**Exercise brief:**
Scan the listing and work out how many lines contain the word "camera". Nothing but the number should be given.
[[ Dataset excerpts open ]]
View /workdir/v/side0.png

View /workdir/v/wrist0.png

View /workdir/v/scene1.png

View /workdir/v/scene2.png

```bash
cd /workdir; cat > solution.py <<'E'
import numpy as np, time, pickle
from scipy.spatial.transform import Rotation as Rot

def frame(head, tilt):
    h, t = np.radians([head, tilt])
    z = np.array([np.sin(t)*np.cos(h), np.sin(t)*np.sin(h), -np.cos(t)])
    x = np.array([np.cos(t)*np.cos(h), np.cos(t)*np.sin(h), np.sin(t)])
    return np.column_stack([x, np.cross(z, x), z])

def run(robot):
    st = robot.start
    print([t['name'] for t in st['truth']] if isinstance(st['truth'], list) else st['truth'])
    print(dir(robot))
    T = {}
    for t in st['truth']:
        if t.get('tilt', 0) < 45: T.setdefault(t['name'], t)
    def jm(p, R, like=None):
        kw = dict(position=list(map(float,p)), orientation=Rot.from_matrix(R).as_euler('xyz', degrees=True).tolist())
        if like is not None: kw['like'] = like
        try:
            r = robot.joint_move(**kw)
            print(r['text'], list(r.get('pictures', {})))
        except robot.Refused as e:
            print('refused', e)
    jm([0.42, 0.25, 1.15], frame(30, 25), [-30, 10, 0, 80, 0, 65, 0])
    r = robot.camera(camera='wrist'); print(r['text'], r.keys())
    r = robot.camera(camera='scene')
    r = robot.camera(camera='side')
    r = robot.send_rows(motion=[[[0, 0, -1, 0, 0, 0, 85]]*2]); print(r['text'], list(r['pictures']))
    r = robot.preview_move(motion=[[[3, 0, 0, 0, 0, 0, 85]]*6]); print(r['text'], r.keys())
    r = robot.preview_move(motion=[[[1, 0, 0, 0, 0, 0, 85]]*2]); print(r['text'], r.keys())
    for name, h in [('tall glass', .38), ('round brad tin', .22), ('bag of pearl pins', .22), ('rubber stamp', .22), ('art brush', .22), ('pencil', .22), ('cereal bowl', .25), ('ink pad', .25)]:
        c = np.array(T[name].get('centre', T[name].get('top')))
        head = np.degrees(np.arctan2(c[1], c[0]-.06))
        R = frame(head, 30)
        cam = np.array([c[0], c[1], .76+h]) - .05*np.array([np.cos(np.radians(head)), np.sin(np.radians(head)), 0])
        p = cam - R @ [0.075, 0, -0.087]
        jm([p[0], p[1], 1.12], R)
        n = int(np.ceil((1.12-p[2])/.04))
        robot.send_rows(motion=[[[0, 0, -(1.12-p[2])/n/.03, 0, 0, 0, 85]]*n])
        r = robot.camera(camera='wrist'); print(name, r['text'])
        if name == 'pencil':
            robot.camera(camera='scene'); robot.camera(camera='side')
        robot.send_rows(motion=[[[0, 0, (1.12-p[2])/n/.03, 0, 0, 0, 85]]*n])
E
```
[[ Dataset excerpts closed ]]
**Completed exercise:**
5